25 Stock Market Terms That You Should Know

The stock market Terms can be confusing to novice investors. There are so many terms, jargon, and acronyms that it can seem like you’re speaking a different language from everyone else in the room. Fear not! In this blog post, we will go over 25 common Stock Market Terms so that you can equip yourself with the knowledge necessary to make informed decisions when you invest. Whether you’re just getting started in the stock market or want to brush up on some basics, this guide has got you covered.

25 Stock Market Terms

Annual Report

An annual report is a yearly report that every firm prepares in order to impress their shareholders. The annual report contains a wealth of information about a business, ranging from cash flow to management strategy. Several people examine the annual report in order to assess the company’s solvency and financial situation.


Arbitrage is the practise of purchasing something, such as foreign currency, from one location and selling it to another location where the price of the foreign currency is greater than the purchase location. For example, if a stock is trading at $20 on one market and $21 on another, the trader must buy shares at $20 on one market and sell them at $21 on the other, earning the difference.

Averaging Down

When an investor averages down, he or she buys more shares when the price of a particular stock falls. This lowers the average purchase price of your particular stock.

Several investors employ this method if they believe that the general consensus about a firm is incorrect, and they anticipate that the stock price will rise and they will profit.

Bear Market

It is a market in which investors discuss the stock market’s performance in a downward trend, or it is a time when the prices of several stocks are declining.


A broker is someone who buys and sells investments on your behalf in exchange for a commission or fee.


When a firm produces a profit, a portion of that profit is allocated to shareholders or those who own the company shares on a quarterly or annual basis. Not every company pays dividends, and if you’re looking for penny stocks, you’re unlikely to find any.


The Sensex is a number that represents all of the relative share prices listed on the Bombay Stock Exchange.


The Nifty 50 Index, also known as the National Stock Exchange of India, is the principal and benchmark stock market index for India’s equities market. The Nifty 50 is one of two stock indices used in the stock market, and it comprises of 50 Indian corporate stocks in 12 distinct sectors.


The most recent trading prices for the stock include information that is provided in a quote. Unless you’re a professional stockbroker operating in an existing trading platform, the quote may be delayed by 20 minutes at times.

Share Market

A share market is a market where shares of a specific firm can be bought and sold. The stock exchange is a prime example of a share market.

Bull Market

It is a market in which investors discuss the stock market performing well, or it is a period in which the values of several equities are rising.

Bid Price

A bid price is just the amount you wish to pay for a specific share.

Ask Price

The ask price is the price at which you want to sell a share.

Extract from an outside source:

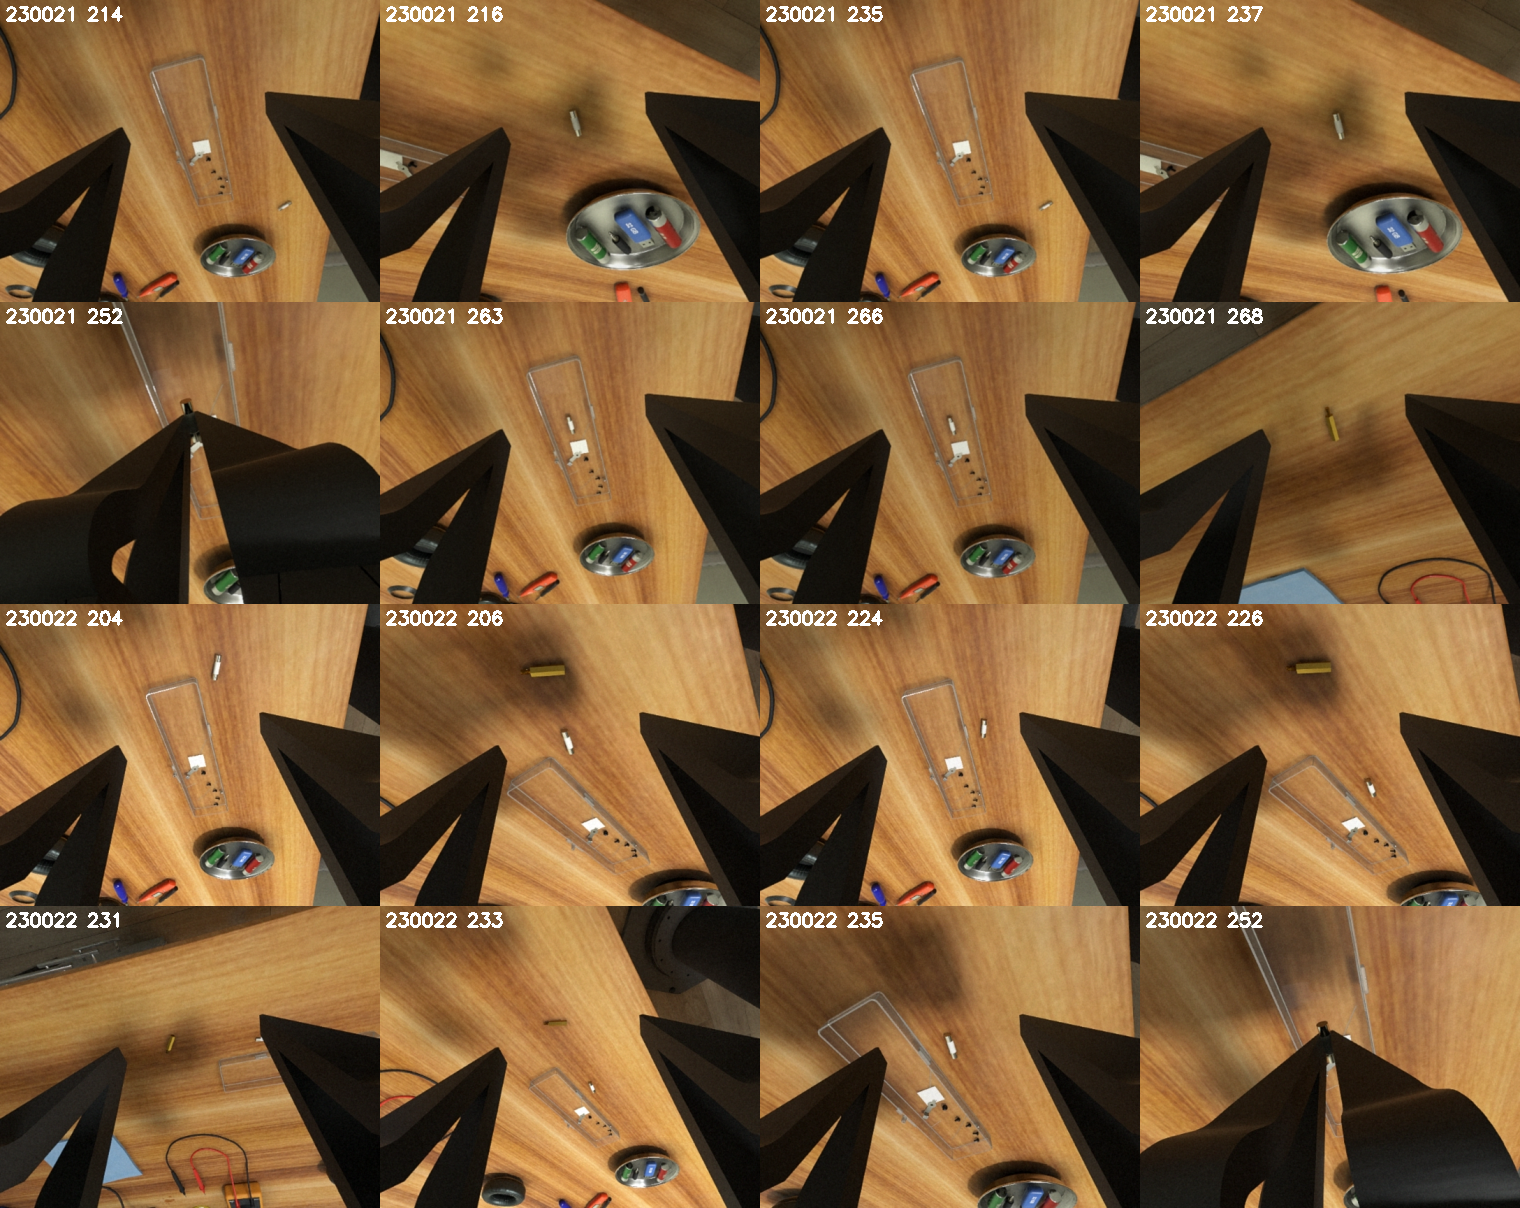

Order refers to the purpose of buying and selling shares in a specified price range. For example, suppose you have placed an order with company A to purchase 200 shares at a maximum price of Rs 50 per share.

Trading Volume

The number of shares exchanged on a given day is referred to as trading volume.

Market Capitalisation

It simply refers to the stock market valuation of a corporation. That is the current worth of all of a company’s shares combined.

Intra-Day Trading 

Intraday trading entails buying and selling your preferred stocks on the same day, so that all of your trading positions are closed before trading hours end.

Market Order

A market order is an order to purchase or sell stock at the current market price. Many investors do not employ this Order since the trade price in the market order is still variable.

 Day Order

A day order is one that is valid until the end of the trading day. If the Order does not perform by the end of the market. The order is cancel.

Limit Order

A limit order is to buy shares below a fixed price and sell shares above a fixed price.  When trading stocks, it is best to utilise a limit order.


The portfolio is a compilation of all the investments that an investor has made since first purchasing a share.


The ease with which equities can be sold is liquidity. Highly liquid stocks are those that sell in huge amounts quickly.


IPO  In the case of an IPO, the investor might purchase the shares from the company directly.

Secondary Sharing

It is yet another offering utilised to sell more stocks and raise more funds from the general public.

Going Long 

Going Long is a bet that the price of a stock will rise, allowing you to buy at a low price and sell at a high price.